Tenor Scott Crissman then sang five Folksongs from the British Isles (1943) by Benjamin Britten with piano. Britten's folk song arrangements are far from being simple “tunes with accompaniment” but rather we find his musical brilliance, freedom and vitality in what were familiar tunes as he made them his own. Mr. Crissman gave an ideal performance of The Salley Gardens with text by William Butler Yeats, singing in a mannered, English way. The Holly and the Ivy celebrates the birth of a redeemer “to do poor sinners good.” The lament, The trees they grow so high, is a Somerset folk song that tells of the wife married by her family to a boy too young who later fathers a son but dies a year later and now she is caring for their own young son. O, Waly, Waly, another Somerset folk song is a promising love song of a couple boating and gathering flowers in a meadow. But the lover proves false as time goes by. The last song, How Sweet the answer, with text by Thomas Moore from “Irish Melodies,” is built around the word “echo.” The echo of music in the night—of lute, horn or soft guitar—but more importantly the echo of the lovers sigh, breathed only for one to hear! The song ends with the word "again" repeated five times as an echo of continuing love. Beautifully performed!

The best of many excellent art song and chamber music performances in 2022 was organized by Stephen Coxe.
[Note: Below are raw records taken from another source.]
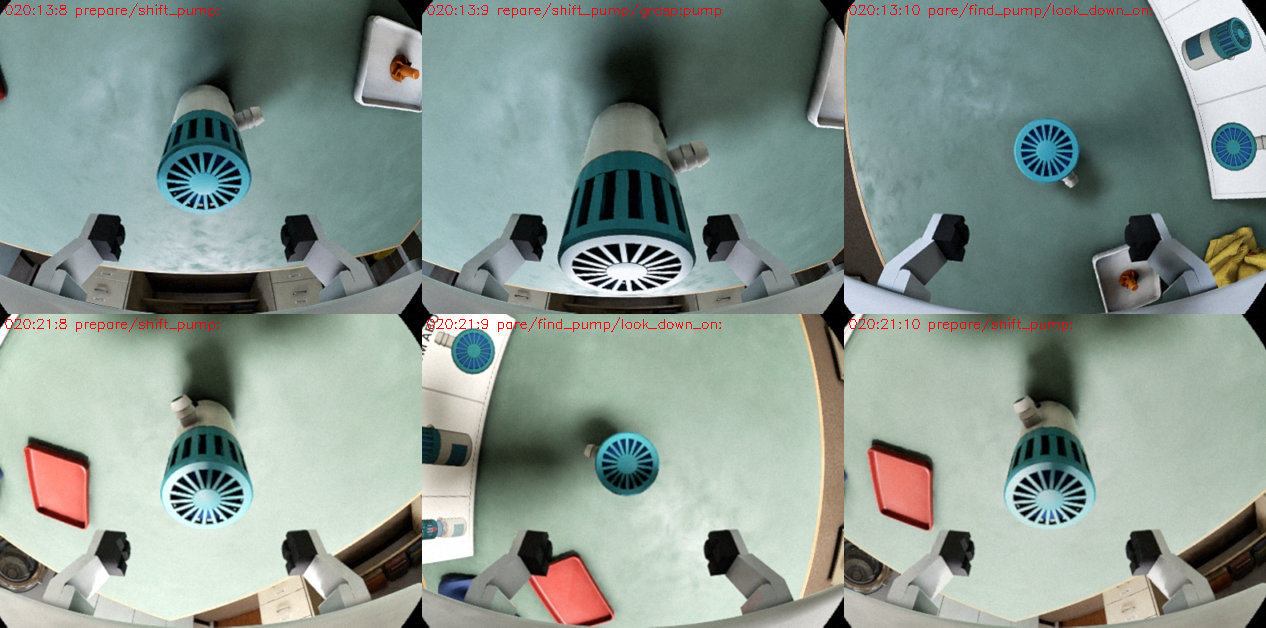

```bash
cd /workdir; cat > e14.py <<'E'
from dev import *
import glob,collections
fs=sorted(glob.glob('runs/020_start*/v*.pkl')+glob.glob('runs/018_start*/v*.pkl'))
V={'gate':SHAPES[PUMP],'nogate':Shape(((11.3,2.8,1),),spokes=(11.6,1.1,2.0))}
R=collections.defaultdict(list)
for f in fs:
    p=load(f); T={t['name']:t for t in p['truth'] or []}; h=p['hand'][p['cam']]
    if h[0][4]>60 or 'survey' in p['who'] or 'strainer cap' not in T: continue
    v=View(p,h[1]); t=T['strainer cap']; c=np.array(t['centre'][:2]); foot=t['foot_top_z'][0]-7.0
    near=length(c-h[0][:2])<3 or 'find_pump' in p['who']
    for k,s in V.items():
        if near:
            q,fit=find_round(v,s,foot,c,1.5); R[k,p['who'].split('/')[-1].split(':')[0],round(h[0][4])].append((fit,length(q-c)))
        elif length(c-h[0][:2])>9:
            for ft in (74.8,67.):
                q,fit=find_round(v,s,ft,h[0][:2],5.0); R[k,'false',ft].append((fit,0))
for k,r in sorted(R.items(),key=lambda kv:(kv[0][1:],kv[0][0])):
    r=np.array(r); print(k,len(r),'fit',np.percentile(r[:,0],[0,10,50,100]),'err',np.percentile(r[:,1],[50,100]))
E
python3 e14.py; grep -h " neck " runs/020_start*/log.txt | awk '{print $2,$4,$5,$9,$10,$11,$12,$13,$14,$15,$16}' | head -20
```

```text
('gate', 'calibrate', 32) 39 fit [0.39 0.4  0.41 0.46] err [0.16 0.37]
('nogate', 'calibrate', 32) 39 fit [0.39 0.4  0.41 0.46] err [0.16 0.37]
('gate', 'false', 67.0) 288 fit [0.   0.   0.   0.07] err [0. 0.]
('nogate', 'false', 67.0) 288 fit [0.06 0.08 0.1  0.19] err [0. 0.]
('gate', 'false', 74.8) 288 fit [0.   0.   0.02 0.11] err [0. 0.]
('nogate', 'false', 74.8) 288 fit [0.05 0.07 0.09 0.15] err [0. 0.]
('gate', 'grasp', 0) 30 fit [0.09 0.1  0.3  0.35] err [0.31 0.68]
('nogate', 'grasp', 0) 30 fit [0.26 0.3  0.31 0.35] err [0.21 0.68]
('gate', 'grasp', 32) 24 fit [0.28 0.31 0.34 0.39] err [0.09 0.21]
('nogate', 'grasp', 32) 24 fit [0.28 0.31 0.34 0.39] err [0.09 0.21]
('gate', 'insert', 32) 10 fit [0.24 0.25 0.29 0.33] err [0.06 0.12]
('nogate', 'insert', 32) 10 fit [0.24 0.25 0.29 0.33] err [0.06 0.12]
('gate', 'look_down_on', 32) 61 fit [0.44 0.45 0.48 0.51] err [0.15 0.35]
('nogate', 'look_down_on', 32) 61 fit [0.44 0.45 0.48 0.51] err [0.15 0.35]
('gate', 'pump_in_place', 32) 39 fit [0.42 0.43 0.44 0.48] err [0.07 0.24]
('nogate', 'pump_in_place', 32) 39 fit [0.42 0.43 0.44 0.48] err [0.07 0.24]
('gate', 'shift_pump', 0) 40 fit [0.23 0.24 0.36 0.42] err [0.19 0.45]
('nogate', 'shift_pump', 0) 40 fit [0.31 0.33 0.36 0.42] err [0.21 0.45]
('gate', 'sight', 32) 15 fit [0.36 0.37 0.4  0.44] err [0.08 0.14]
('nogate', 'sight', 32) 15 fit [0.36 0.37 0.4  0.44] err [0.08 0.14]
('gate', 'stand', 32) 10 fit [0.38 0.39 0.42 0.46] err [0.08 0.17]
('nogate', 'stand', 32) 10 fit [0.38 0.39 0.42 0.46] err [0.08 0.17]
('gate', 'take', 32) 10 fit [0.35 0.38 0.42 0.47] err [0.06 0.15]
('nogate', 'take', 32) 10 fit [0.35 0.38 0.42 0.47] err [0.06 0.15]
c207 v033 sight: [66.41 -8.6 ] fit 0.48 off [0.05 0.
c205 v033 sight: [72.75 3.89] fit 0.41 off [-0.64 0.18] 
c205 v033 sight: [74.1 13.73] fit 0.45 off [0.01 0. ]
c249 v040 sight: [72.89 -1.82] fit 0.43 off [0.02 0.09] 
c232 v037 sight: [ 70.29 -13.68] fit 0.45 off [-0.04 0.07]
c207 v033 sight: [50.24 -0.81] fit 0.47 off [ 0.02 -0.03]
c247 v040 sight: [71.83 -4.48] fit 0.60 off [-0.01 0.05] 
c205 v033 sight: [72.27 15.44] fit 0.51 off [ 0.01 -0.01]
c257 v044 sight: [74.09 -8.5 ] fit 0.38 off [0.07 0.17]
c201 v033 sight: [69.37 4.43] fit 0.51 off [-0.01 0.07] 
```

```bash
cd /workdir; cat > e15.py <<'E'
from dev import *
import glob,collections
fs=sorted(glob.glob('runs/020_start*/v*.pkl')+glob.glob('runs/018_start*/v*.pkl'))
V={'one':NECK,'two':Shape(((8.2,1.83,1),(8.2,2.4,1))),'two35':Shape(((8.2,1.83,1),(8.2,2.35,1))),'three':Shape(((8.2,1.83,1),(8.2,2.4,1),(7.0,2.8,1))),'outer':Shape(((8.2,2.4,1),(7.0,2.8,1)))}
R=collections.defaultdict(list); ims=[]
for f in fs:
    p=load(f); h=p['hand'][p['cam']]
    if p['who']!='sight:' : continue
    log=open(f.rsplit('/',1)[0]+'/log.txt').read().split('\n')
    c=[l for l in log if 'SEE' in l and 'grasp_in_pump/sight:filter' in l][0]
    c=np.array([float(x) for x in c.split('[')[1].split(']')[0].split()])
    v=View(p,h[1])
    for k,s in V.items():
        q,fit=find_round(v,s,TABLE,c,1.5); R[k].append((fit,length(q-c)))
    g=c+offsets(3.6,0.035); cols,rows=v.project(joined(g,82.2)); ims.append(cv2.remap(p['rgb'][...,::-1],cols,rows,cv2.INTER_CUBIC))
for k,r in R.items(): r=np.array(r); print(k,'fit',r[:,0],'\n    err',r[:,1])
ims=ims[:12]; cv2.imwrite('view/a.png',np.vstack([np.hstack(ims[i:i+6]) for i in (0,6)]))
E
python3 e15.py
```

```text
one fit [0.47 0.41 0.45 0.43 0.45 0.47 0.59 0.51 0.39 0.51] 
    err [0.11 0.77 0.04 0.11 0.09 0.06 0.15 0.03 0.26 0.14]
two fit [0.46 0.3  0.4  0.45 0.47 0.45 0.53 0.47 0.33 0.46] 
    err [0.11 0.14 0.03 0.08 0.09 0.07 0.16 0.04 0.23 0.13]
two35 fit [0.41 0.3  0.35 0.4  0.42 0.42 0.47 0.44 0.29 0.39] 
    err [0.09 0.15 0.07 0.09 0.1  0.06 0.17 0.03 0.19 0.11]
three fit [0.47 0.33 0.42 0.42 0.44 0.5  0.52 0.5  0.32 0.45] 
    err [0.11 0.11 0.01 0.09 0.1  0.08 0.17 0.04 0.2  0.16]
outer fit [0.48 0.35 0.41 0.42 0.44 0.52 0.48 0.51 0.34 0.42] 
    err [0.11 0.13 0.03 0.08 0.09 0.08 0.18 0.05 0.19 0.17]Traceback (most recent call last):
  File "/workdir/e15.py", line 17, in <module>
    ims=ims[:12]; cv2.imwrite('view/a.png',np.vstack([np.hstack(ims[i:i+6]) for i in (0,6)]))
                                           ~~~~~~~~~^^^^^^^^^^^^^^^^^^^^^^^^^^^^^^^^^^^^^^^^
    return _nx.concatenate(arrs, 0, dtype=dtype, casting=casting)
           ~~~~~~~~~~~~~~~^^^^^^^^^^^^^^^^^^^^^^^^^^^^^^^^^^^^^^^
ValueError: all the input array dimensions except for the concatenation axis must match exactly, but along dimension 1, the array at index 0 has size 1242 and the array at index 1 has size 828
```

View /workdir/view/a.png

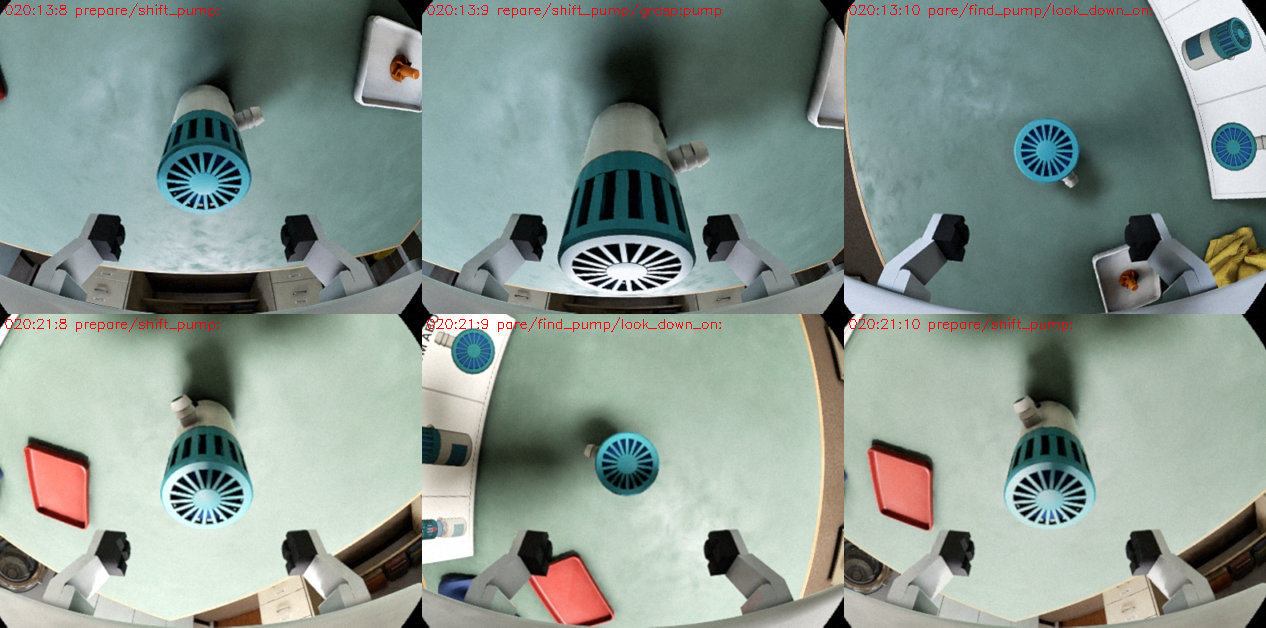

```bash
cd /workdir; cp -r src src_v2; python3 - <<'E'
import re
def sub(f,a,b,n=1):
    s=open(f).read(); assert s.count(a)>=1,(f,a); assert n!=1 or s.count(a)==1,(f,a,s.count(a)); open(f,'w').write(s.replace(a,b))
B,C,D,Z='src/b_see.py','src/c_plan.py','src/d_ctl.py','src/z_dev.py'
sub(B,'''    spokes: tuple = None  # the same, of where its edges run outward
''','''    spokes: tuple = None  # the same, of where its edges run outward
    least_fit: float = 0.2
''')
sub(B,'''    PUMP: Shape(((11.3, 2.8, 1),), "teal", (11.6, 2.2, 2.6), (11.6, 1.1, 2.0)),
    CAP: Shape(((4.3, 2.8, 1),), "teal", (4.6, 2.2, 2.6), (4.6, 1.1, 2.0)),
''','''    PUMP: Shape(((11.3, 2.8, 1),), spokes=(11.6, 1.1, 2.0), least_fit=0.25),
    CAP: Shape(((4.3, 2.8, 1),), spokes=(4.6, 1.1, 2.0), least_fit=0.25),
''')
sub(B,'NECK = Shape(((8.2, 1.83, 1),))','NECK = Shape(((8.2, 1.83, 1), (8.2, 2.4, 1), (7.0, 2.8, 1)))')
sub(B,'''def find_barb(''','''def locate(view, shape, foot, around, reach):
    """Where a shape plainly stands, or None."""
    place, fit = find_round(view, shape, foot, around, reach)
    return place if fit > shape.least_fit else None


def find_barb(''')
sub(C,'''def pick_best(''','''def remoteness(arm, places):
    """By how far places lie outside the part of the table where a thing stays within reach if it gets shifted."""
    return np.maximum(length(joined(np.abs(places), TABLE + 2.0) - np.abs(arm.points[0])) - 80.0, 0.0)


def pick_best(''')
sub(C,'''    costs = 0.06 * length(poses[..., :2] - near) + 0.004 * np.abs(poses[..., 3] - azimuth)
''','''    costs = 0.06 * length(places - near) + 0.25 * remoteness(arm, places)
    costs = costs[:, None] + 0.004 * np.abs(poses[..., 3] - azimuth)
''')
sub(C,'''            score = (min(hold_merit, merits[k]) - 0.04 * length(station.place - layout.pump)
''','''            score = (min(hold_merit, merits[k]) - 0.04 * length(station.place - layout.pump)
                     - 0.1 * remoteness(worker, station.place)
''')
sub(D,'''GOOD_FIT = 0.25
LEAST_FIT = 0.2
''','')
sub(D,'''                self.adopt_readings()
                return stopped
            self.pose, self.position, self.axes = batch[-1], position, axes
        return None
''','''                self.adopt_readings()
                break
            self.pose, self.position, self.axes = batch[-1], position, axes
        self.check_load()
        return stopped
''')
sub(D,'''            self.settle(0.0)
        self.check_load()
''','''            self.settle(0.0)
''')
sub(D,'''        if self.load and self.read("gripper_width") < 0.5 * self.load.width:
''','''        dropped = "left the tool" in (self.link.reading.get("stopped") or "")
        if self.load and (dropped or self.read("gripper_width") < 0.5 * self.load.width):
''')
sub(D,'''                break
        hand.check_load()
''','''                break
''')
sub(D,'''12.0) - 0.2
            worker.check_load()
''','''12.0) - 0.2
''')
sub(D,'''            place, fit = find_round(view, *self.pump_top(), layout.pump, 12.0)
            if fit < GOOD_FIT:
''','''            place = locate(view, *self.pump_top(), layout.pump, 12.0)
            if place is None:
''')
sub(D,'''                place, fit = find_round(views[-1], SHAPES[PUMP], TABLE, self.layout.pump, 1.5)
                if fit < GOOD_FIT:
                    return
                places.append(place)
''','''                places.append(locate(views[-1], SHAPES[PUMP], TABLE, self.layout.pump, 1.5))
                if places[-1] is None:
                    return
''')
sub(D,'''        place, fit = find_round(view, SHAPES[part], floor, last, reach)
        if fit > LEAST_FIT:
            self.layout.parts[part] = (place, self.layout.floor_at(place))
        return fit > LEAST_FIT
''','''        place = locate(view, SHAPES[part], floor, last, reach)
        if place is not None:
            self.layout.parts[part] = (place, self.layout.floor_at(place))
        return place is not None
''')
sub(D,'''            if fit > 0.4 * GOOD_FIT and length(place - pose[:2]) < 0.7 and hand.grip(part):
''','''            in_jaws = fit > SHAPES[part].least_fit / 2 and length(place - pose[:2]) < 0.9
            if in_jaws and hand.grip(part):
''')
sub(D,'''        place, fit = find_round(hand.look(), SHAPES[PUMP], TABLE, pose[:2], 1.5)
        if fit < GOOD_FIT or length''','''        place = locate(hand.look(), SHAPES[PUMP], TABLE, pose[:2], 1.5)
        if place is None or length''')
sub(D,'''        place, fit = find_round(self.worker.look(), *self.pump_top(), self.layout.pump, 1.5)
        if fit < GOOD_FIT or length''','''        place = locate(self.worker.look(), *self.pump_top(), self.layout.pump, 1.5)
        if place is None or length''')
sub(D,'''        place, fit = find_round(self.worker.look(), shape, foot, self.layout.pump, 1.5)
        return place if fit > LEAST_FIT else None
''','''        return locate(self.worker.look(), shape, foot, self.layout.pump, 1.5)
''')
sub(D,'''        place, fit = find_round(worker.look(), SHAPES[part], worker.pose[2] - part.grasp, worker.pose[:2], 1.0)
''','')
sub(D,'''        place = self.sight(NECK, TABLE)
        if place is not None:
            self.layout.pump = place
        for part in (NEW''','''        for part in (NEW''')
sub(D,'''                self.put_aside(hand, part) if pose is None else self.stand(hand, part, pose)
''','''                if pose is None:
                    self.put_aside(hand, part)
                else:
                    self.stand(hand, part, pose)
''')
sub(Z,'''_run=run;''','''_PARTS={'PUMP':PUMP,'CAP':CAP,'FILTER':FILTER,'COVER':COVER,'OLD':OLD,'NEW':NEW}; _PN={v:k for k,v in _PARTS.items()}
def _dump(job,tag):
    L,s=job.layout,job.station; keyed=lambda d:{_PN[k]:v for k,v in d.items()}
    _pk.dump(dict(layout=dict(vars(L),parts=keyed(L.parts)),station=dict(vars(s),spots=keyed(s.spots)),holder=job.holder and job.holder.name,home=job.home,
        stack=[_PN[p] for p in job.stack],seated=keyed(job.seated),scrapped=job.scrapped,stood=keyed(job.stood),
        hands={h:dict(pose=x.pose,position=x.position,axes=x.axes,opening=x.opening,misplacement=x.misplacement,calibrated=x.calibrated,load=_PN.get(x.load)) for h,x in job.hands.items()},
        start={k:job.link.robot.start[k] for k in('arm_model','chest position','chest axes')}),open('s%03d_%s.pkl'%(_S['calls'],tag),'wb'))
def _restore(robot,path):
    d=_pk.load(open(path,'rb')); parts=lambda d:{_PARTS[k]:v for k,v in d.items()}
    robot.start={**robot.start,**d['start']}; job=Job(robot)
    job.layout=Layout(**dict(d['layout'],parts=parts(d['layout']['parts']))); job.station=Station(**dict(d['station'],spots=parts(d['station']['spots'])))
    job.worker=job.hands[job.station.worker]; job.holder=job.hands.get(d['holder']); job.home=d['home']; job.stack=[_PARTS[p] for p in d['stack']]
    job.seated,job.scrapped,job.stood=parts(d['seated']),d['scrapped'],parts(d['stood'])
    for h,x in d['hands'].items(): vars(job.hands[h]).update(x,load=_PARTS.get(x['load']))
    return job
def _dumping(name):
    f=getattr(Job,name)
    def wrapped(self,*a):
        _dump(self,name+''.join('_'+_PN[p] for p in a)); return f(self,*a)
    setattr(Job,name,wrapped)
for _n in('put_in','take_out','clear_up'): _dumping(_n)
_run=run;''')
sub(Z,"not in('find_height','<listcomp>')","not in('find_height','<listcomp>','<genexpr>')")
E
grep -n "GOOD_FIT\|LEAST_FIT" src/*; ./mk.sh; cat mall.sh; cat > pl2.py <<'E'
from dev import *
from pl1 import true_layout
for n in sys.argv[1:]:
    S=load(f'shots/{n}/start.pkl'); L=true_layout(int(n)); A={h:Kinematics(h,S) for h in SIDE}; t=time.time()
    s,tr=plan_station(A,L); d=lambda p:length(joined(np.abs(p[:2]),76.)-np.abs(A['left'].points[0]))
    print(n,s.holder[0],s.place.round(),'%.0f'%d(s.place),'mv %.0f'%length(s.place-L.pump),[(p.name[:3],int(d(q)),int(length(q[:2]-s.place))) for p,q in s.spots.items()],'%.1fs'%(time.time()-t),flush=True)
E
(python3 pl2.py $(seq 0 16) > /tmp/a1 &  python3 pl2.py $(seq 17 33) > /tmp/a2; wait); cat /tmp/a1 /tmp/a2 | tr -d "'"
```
He encouraged soprano Anna Feucht to sing Dmitri Shostakovich's (1906-1975) song cycle Seven Romances on Poems of Alexander Blok Op. 127 (1967). Coxe was pianist; Jonathan Richards, violin; and Elizabeth Meszaros, cello. We have been fortunate to hear Ms. Feucht's voice mature over the last several years into a flexible, powerful instrument capable of the stunningly precise delivery of this gut-wrenching work. The song titles in English are friendly enough (they were sung in their original Russian) and we were provided with original texts and translations.

Ophelia's Song laments separation from the beloved, a warrior. Death alone promises reunion. As the song ends, the violin and voice seem to fuse. The voice ends and the violin plays on alone. Midway through Gamayun, the prophet bird, the voice soars as the bird foretells disasters past, present and future. Later the voice becomes intimate, speaking of passion and fear. It ends with the detached chord struck on piano. We were together is a duet describing a love that grows, almost lyrical in its telling. Time passes before the story continues in Gloom Enwraps the Sleeping City and plunges us into the present gloom with the cello sawing out a sad tune. The love in the last song is a far memory as a scintillating dawn breaks over “my forsaken, joyless days...”

The fifth song, The Tempest (violin, piano) offers a wild, fierce storm with excited vocals capturing the deep unrest of a battered inner life. It was here that I realized that for me it became a requiem for the people of Ukraine today. Secret signs offers a gentle largo. The drama is over for now. On the wall an image of golden and crimson poppies appears in her dreams but by song's end the heaviness returns in an unhurried, gentle end looking toward “war and fire that lie before...” In the last song, Music, all the instruments are united in mystical union to support a grand, intensive vocal display—roses bloom, sorrows of the past are forgotten. The crimson sunset shows acceptance of the pain and blood by the singer. She offers it all as the servant of the Sovereign of the Universe. The piano and violin each give a gentle caress of sound that fades. The piano then offers a faint hint of energy; now it is truly over.

Listening to a CD a month later I once again found these songs stunningly emotional. The CD features soprano Galina Vishnevskaya and her husband celloist Mstislav Rostropovich. Shostakovich dedicated the songs to Vishnevskaya who premiered them. The recording is wonderful but the live performance by Feucht and the instrumentalists was a once in a lifetime experience.